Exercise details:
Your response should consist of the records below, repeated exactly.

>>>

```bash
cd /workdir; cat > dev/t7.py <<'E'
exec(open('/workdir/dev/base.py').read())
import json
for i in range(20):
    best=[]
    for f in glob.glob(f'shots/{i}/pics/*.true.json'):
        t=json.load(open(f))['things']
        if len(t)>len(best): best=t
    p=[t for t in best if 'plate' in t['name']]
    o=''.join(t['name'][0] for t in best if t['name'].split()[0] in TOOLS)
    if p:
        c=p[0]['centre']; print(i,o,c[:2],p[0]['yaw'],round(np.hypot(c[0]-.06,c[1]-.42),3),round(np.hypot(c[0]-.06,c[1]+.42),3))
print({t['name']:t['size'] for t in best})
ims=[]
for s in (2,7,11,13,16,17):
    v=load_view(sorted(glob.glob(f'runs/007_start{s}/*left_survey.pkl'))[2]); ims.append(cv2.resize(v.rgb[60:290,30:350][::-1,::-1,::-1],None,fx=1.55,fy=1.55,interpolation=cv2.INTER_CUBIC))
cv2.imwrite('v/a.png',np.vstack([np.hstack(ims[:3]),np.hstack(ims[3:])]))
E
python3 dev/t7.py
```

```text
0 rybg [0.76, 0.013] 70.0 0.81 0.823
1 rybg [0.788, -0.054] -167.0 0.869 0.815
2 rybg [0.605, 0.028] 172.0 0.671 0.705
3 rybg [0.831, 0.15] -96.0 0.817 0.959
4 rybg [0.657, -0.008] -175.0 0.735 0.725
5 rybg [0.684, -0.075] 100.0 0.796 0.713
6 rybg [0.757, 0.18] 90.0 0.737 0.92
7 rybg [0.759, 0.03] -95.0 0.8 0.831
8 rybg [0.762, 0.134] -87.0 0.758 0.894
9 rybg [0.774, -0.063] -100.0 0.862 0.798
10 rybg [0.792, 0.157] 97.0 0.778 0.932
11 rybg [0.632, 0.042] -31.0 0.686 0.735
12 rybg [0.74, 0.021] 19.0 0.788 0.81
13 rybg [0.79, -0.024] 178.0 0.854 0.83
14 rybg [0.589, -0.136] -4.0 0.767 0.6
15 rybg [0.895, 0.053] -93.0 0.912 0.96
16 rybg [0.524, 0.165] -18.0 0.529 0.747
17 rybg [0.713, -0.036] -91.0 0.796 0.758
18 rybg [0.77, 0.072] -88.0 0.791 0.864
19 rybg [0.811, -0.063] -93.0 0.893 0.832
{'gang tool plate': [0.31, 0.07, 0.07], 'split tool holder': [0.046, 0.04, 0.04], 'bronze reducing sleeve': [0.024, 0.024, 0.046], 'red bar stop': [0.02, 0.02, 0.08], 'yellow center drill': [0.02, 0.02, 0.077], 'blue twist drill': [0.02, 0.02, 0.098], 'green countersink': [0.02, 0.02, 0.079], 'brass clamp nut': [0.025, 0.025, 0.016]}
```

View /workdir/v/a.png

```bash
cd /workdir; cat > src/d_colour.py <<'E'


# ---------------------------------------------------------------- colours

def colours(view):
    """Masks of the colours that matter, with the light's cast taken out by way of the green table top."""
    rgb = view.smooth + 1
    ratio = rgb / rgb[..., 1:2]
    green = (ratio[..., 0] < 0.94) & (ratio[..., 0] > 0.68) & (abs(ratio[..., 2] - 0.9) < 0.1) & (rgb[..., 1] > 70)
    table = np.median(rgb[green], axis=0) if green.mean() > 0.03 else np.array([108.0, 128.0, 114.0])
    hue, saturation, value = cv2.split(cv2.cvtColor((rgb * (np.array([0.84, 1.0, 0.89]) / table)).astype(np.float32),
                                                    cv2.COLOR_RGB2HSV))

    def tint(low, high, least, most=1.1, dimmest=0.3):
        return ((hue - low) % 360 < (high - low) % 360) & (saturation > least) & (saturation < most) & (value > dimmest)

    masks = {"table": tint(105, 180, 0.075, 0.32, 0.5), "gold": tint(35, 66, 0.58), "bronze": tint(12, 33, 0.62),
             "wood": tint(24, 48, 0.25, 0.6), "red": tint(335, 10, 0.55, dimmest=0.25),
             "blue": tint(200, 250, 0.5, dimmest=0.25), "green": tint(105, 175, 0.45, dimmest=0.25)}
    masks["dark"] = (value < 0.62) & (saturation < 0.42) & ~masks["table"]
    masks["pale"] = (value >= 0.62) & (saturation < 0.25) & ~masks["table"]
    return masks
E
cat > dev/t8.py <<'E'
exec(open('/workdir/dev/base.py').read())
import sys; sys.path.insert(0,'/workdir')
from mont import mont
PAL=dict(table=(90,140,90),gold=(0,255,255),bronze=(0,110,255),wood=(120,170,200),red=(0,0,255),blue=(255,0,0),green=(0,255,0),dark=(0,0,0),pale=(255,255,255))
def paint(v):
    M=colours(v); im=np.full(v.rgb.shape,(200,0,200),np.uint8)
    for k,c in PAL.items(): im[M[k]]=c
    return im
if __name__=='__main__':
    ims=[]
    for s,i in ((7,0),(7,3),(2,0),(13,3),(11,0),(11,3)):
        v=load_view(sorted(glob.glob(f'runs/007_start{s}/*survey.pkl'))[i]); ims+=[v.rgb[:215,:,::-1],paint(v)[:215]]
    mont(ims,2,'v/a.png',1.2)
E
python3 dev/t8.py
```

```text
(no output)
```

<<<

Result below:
```bash
cd /workdir; cat > dev/t7.py <<'E'
exec(open('/workdir/dev/base.py').read())
import json
for i in range(20):
    best=[]
    for f in glob.glob(f'shots/{i}/pics/*.true.json'):
        t=json.load(open(f))['things']
        if len(t)>len(best): best=t
    p=[t for t in best if 'plate' in t['name']]
    o=''.join(t['name'][0] for t in best if t['name'].split()[0] in TOOLS)
    if p:
        c=p[0]['centre']; print(i,o,c[:2],p[0]['yaw'],round(np.hypot(c[0]-.06,c[1]-.42),3),round(np.hypot(c[0]-.06,c[1]+.42),3))
print({t['name']:t['size'] for t in best})
ims=[]
for s in (2,7,11,13,16,17):
    v=load_view(sorted(glob.glob(f'runs/007_start{s}/*left_survey.pkl'))[2]); ims.append(cv2.resize(v.rgb[60:290,30:350][::-1,::-1,::-1],None,fx=1.55,fy=1.55,interpolation=cv2.INTER_CUBIC))
cv2.imwrite('v/a.png',np.vstack([np.hstack(ims[:3]),np.hstack(ims[3:])]))
E
python3 dev/t7.py
```

```text
0 rybg [0.76, 0.013] 70.0 0.81 0.823
1 rybg [0.788, -0.054] -167.0 0.869 0.815
2 rybg [0.605, 0.028] 172.0 0.671 0.705
3 rybg [0.831, 0.15] -96.0 0.817 0.959
4 rybg [0.657, -0.008] -175.0 0.735 0.725
5 rybg [0.684, -0.075] 100.0 0.796 0.713
6 rybg [0.757, 0.18] 90.0 0.737 0.92
7 rybg [0.759, 0.03] -95.0 0.8 0.831
8 rybg [0.762, 0.134] -87.0 0.758 0.894
9 rybg [0.774, -0.063] -100.0 0.862 0.798
10 rybg [0.792, 0.157] 97.0 0.778 0.932
11 rybg [0.632, 0.042] -31.0 0.686 0.735
12 rybg [0.74, 0.021] 19.0 0.788 0.81
13 rybg [0.79, -0.024] 178.0 0.854 0.83
14 rybg [0.589, -0.136] -4.0 0.767 0.6
15 rybg [0.895, 0.053] -93.0 0.912 0.96
16 rybg [0.524, 0.165] -18.0 0.529 0.747
17 rybg [0.713, -0.036] -91.0 0.796 0.758
18 rybg [0.77, 0.072] -88.0 0.791 0.864
19 rybg [0.811, -0.063] -93.0 0.893 0.832
{'gang tool plate': [0.31, 0.07, 0.07], 'split tool holder': [0.046, 0.04, 0.04], 'bronze reducing sleeve': [0.024, 0.024, 0.046], 'red bar stop': [0.02, 0.02, 0.08], 'yellow center drill': [0.02, 0.02, 0.077], 'blue twist drill': [0.02, 0.02, 0.098], 'green countersink': [0.02, 0.02, 0.079], 'brass clamp nut': [0.025, 0.025, 0.016]}
```

View /workdir/v/a.png

```bash
cd /workdir; cat > src/d_colour.py <<'E'


# ---------------------------------------------------------------- colours

def colours(view):
    """Masks of the colours that matter, with the light's cast taken out by way of the green table top."""
    rgb = view.smooth + 1
    ratio = rgb / rgb[..., 1:2]
    green = (ratio[..., 0] < 0.94) & (ratio[..., 0] > 0.68) & (abs(ratio[..., 2] - 0.9) < 0.1) & (rgb[..., 1] > 70)
    table = np.median(rgb[green], axis=0) if green.mean() > 0.03 else np.array([108.0, 128.0, 114.0])
    hue, saturation, value = cv2.split(cv2.cvtColor((rgb * (np.array([0.84, 1.0, 0.89]) / table)).astype(np.float32),
                                                    cv2.COLOR_RGB2HSV))

    def tint(low, high, least, most=1.1, dimmest=0.3):
        return ((hue - low) % 360 < (high - low) % 360) & (saturation > least) & (saturation < most) & (value > dimmest)

    masks = {"table": tint(105, 180, 0.075, 0.32, 0.5), "gold": tint(35, 66, 0.58), "bronze": tint(12, 33, 0.62),
             "wood": tint(24, 48, 0.25, 0.6), "red": tint(335, 10, 0.55, dimmest=0.25),
             "blue": tint(200, 250, 0.5, dimmest=0.25), "green": tint(105, 175, 0.45, dimmest=0.25)}
    masks["dark"] = (value < 0.62) & (saturation < 0.42) & ~masks["table"]
    masks["pale"] = (value >= 0.62) & (saturation < 0.25) & ~masks["table"]
    return masks
E
cat > dev/t8.py <<'E'
exec(open('/workdir/dev/base.py').read())
import sys; sys.path.insert(0,'/workdir')
from mont import mont
PAL=dict(table=(90,140,90),gold=(0,255,255),bronze=(0,110,255),wood=(120,170,200),red=(0,0,255),blue=(255,0,0),green=(0,255,0),dark=(0,0,0),pale=(255,255,255))
def paint(v):
    M=colours(v); im=np.full(v.rgb.shape,(200,0,200),np.uint8)
    for k,c in PAL.items(): im[M[k]]=c
    return im
if __name__=='__main__':
    ims=[]
    for s,i in ((7,0),(7,3),(2,0),(13,3),(11,0),(11,3)):
        v=load_view(sorted(glob.glob(f'runs/007_start{s}/*survey.pkl'))[i]); ims+=[v.rgb[:215,:,::-1],paint(v)[:215]]
    mont(ims,2,'v/a.png',1.2)
E
python3 dev/t8.py
```

```text
(no output)
```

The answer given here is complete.